All variants were trained using identical hyperparameter settings and optimization strategies. The ablation study aims to clarify how each module contributes to overall performance improvements in adaptability prediction, particularly in modeling complex dependencies and heterogeneous educational attributes.
Fusion strategy comparison in the fusion and aggregation module
To further evaluate the effectiveness of the proposed fusion mechanism in TabNSA, we conducted an additional experiment comparing three commonly used feature fusion strategies: element-wise summation, concatenation, and attention-based fusion. While element-wise summation offers computational simplicity and concatenation increases representational capacity, neither explicitly models the relative importance of different feature channels. In contrast, attention-based fusion adaptively reweights features, allowing the network to highlight more informative dimensions before aggregation.
Comparative analysis of attention mechanisms
To further investigate the effectiveness of the NSA module in modeling long-range dependencies, we conducted additional experiments comparing NSA with other widely used attention mechanisms: dot-product attention (Vaswani et al., 2017) and additive attention (Wu et al., 2021). The objective is to examine how each mechanism captures global contextual information and contributes to adaptability prediction across different student groups. For a fair comparison, we replaced the NSA module in the TabNSA architecture with either:
Dot-Product Attention: standard scaled dot-product attention commonly used in transformers.
Additive Attention: a learnable attention mechanism that computes a weighted sum of input features using trainable attention scores.
NSA (baseline): the original sparse attention mechanism proposed in TabNSA.
All models retained the TabMixer module to maintain local feature interaction modeling. Hyperparameters, training schedules, and dataset splits were kept identical across all variants to ensure consistency.

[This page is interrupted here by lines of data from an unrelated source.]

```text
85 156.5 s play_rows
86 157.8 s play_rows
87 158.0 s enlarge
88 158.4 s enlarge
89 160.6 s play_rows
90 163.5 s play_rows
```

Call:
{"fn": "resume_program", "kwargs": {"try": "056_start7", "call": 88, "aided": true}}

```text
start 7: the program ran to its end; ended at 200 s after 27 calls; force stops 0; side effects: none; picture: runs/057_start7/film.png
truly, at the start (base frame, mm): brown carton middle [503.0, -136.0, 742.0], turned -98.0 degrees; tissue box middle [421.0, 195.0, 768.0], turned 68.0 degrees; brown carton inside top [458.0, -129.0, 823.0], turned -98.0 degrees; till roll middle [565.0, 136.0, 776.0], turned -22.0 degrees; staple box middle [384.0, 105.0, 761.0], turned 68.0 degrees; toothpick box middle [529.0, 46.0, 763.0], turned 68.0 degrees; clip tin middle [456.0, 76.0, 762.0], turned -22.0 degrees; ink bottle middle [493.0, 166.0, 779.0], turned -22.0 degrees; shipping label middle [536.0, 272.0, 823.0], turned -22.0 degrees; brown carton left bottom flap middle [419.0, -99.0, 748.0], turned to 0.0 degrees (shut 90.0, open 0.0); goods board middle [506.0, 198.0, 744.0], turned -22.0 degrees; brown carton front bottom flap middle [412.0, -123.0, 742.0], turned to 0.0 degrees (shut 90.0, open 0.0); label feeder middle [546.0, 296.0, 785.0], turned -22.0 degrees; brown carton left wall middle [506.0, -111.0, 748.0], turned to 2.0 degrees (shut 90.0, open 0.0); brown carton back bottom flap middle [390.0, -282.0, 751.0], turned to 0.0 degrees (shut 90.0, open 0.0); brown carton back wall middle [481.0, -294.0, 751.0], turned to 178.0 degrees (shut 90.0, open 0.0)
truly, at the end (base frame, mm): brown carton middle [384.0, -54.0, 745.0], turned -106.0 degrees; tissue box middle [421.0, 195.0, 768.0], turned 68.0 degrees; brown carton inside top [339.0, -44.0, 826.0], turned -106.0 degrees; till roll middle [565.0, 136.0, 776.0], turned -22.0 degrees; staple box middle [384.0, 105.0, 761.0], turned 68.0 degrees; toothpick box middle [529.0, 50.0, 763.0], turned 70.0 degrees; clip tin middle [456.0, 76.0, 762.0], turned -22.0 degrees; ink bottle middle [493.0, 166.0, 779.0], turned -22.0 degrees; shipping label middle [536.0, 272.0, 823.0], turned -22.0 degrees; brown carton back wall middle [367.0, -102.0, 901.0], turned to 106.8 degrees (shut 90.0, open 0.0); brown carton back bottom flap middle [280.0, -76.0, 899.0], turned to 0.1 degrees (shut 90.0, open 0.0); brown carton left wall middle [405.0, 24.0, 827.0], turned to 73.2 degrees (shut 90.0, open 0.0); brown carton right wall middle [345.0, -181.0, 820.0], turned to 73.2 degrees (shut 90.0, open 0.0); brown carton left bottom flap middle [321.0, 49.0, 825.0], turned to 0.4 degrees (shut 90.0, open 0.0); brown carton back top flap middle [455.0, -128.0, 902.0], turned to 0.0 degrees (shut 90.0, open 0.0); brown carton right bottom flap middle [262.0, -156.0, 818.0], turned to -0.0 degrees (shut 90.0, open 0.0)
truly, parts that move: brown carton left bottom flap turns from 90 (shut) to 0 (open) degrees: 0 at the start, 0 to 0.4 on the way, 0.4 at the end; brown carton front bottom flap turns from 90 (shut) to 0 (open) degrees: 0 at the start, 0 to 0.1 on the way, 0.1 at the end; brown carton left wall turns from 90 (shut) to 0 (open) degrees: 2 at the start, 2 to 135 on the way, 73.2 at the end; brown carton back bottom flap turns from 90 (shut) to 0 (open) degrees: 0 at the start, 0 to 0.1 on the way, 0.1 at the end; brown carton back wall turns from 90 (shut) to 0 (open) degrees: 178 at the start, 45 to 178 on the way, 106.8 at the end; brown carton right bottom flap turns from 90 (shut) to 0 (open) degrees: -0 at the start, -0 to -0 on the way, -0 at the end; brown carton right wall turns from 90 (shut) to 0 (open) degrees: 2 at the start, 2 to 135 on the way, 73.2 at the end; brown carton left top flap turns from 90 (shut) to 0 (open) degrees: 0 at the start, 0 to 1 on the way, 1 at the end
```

Comparison with existing models
To establish a baseline reference, we compared TabNSA with a set of conventional machine learning algorithms widely applied to tabular data, including SVM, DT, RF, KNN, and LightGBM. These models were optimized using grid search to ensure competitive configurations. Table 3 summarizes the searched parameters and the final configurations selected for each algorithm. The comparison highlights the limitations of shallow or tree-based methods in capturing higher-order relationships and global contextual dependencies across diverse student features.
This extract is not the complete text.